The importance in Catholic theology of communion with the Church of Rome is the reason why the Catholic Church as a whole, of which all the particular Churches, eastern or western, in full communion with Rome are considered part, is commonly designated Roman Catholic, a term also used, though never officially by the Catholic Church itself, to refer only to its Latin Rite.

The technical term "particular Church" thus has two distinct, though related, meanings. The 1983 Code of Canon Law, which is concerned with the Latin-Rite Church alone, uses the term "particular Church" only in the sense of "local Church", as in its Canon 373: "It is within the competence of the supreme authority alone to establish particular Churches; once they are lawfully established, the law itself gives them juridical personality."[3] For the other kind of "particular Church" it uses the unambiguous phrase "autonomous ritual Church" (in Latin Ecclesia ritualis sui iuris). The 1990 Code of Canons of the Eastern Churches, which is instead concerned above all with particular Churches in this second meaning, has shortened this phrase to "autonomous Church" (in Latin, Ecclesia sui iuris), as in its canon 27: "A group of Christ’s faithful hierarchically linked in accordance with law and given express or tacit recognition by the supreme authority of the Church is in this Code called an autonomous Church."

Communion between particular Churches has existed since the Apostles: "Among these manifold particular expressions of the saving presence of the one Church of Christ, there are to be found, from the times of the Apostles on, those entities which are in themselves Churches (32: Cf.

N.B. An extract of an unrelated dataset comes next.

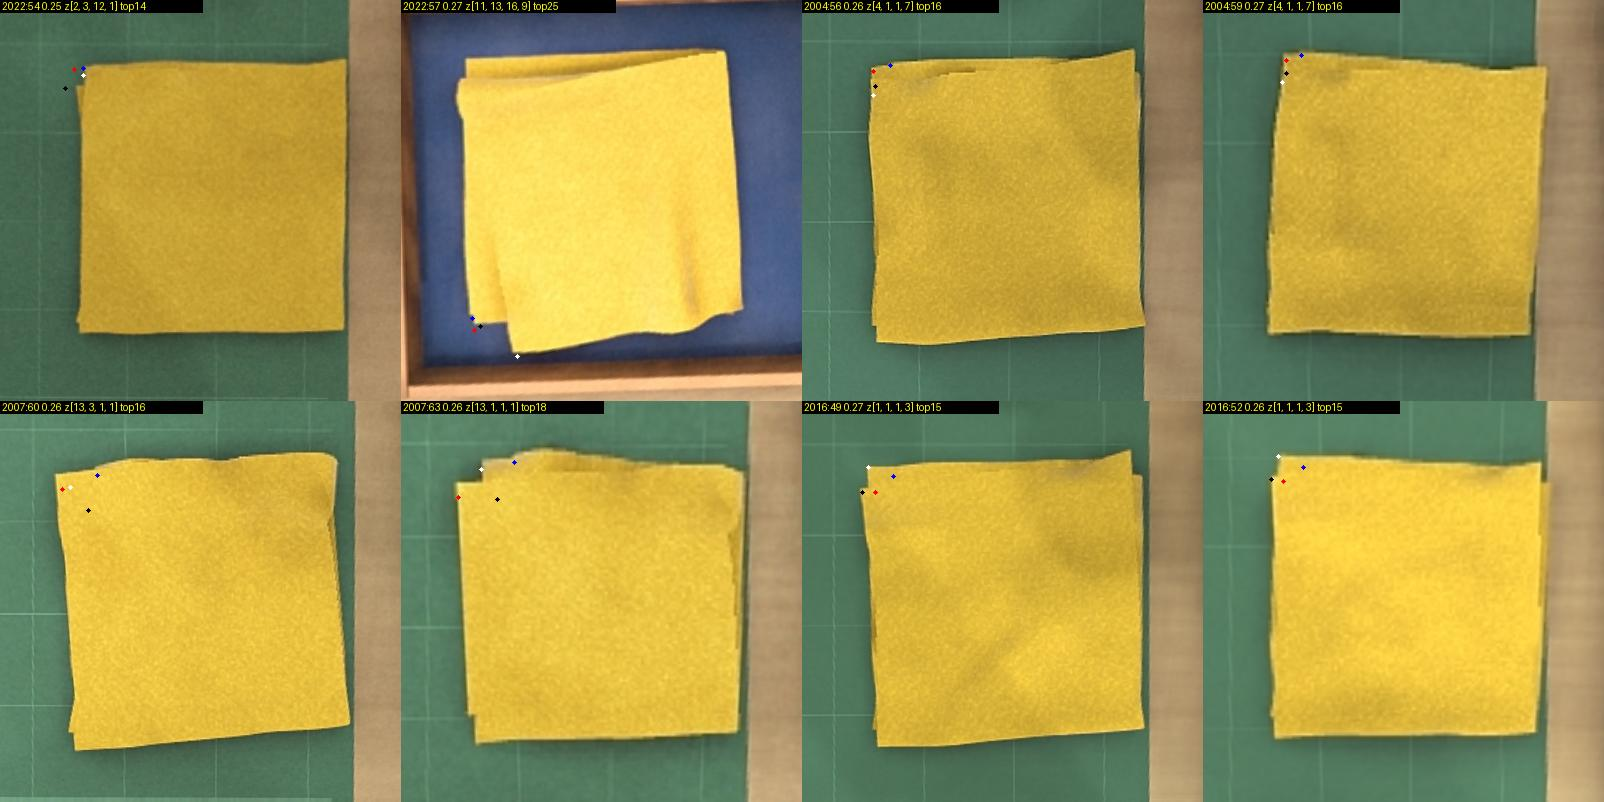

Ac 8:1, Ac 11:22, 1 Cor 1:2, 1 Cor 16:19, Gal 1:22, Rev 2, Rev 1:8, etc.), because, although they are particular, the universal Church becomes present in them with all its essential elements (33: Cf. PONTIFICAL BIBLICAL COMMISSION, Unité et diversité dans l'Eglise, Lib. Ed. Vaticana 1989, especially, pp. 14-28.)" (Communionis Notio, 7).

The Catholic Church as a whole is more than just the sum of the particular Churches ("dioceses" or "rites") within it: "The particular Churches, insofar as they are 'part of the one Church of Christ' (Second Vatican Council: Decree Christus Dominus, 6/c), have a special relationship of mutual interiority with the whole, that is, with the universal Church, because in every particular Church 'the one, holy, catholic and apostolic Church of Christ is truly present and active' (Second Vatican Council: Decree Christus Dominus, 11/a). For this reason, the universal Church cannot be conceived as the sum of the particular Churches, or as a federation of particular Churches. It is not the result of the communion of the Churches, but, in its essential mystery, it is a reality ontologically and temporally prior to every individual particular Church" (Communionis Notio, 9).

Obviously, the phrase "particular Church" can be used also in a non-technical sense. If people speak of "their own particular Church", they are not necessarily giving the phrase the precise canonical and theological meaning considered here. And if the words "particular church" refer to a building and not to a body of Christians, the meaning is, of course, completely different.